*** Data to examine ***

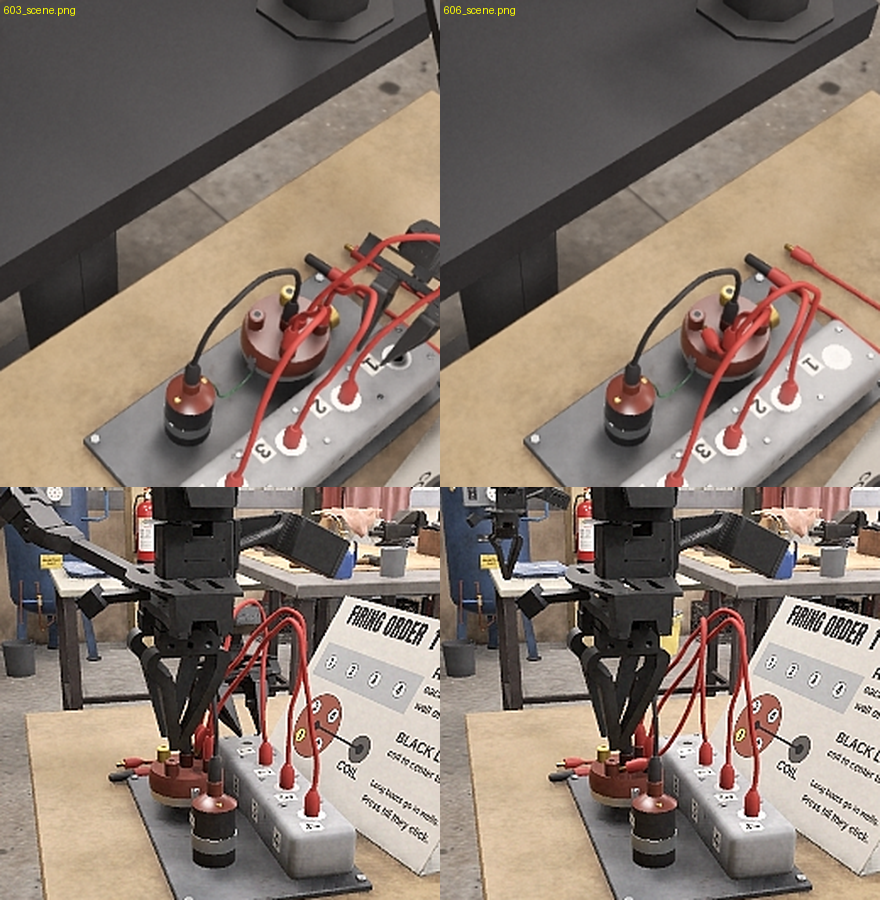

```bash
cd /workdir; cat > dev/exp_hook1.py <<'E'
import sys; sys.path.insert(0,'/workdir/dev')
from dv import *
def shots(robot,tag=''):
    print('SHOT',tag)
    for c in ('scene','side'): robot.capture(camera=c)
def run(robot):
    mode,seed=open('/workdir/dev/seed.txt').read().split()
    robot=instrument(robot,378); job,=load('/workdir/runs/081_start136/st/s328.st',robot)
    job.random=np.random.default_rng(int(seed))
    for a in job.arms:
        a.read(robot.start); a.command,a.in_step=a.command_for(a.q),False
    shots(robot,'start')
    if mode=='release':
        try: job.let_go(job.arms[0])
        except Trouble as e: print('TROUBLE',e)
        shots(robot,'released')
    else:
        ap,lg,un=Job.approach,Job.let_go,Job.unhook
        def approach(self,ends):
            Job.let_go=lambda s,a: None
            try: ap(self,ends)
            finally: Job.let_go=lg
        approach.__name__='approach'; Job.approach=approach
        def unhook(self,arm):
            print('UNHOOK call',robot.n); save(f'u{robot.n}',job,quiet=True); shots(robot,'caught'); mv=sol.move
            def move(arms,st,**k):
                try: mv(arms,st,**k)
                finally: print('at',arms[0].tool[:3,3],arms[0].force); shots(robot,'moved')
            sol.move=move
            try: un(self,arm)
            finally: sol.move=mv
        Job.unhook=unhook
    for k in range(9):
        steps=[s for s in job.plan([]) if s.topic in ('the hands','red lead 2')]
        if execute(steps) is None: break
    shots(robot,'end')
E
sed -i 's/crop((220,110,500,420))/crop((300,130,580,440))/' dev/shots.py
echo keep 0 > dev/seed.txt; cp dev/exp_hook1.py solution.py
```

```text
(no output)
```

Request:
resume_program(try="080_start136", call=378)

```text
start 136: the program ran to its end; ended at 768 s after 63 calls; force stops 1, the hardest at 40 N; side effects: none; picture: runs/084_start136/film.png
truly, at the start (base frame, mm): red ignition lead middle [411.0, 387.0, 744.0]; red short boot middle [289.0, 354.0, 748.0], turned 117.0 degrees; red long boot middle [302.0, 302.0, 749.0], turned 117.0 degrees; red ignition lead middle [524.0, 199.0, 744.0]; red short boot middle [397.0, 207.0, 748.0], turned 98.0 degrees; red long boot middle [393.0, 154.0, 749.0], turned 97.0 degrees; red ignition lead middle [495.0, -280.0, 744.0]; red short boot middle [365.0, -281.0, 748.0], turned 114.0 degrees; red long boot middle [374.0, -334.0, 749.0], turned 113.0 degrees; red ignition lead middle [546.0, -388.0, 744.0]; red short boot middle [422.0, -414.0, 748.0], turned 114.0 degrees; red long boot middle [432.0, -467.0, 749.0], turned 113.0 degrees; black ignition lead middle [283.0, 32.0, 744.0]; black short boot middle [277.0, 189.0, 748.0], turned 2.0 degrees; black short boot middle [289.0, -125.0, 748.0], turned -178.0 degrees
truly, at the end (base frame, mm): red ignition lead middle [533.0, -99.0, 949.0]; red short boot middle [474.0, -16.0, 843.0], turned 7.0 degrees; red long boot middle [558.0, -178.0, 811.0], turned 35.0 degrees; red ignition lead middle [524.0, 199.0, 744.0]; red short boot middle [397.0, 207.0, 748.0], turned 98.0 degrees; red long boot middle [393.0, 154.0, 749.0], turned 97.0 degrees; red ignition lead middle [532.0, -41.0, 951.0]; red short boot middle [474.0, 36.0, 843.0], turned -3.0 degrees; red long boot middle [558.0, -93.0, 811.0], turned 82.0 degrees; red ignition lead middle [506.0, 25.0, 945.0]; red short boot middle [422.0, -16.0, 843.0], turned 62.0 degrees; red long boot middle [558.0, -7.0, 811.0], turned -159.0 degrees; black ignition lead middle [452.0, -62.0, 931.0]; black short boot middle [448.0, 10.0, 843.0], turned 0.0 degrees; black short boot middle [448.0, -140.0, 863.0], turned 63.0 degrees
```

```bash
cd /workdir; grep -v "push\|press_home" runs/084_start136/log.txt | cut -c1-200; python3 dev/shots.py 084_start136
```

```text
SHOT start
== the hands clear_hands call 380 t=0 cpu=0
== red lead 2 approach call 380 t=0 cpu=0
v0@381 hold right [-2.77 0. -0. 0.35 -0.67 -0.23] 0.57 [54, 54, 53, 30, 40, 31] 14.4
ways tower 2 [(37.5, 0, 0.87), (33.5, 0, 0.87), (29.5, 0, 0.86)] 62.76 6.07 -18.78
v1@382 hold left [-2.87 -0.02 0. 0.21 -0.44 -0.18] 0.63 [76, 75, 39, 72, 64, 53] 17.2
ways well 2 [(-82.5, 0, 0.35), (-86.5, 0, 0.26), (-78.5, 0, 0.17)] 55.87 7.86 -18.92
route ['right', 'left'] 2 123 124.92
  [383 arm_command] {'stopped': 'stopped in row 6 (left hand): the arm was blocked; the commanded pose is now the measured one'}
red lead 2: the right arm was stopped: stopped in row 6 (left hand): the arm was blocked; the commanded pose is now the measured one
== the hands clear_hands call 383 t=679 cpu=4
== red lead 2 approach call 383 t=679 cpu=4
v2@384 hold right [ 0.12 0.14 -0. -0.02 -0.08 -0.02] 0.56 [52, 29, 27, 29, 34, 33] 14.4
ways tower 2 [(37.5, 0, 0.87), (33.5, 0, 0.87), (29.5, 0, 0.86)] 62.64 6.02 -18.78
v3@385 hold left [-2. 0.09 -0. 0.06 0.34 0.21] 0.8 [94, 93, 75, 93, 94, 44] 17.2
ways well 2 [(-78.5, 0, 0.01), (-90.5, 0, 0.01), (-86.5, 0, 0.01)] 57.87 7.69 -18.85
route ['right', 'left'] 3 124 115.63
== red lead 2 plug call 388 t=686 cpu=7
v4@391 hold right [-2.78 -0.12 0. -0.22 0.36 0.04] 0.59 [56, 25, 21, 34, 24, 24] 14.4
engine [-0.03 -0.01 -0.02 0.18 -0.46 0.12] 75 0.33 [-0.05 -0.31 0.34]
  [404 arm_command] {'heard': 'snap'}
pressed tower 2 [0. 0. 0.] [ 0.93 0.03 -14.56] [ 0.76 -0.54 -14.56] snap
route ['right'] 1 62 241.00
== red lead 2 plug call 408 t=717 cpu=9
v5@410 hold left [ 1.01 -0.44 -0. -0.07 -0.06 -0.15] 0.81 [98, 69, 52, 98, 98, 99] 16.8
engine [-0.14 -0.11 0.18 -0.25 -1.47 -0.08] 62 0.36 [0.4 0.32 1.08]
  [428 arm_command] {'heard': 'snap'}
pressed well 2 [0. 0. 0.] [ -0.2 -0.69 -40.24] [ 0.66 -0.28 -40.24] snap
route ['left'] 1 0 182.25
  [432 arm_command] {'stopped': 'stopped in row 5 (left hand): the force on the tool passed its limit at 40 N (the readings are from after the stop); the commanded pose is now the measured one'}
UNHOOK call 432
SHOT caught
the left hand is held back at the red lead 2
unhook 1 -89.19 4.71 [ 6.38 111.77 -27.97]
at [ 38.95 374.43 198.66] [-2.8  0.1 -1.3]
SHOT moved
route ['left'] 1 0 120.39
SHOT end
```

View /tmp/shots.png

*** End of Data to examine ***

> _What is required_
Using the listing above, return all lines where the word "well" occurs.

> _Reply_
ways well 2 [(-82.5, 0, 0.35), (-86.5, 0, 0.26), (-78.5, 0, 0.17)] 55.87 7.86 -18.92
ways well 2 [(-78.5, 0, 0.01), (-90.5, 0, 0.01), (-86.5, 0, 0.01)] 57.87 7.69 -18.85
pressed well 2 [0. 0. 0.] [ -0.2 -0.69 -40.24] [ 0.66 -0.28 -40.24] snap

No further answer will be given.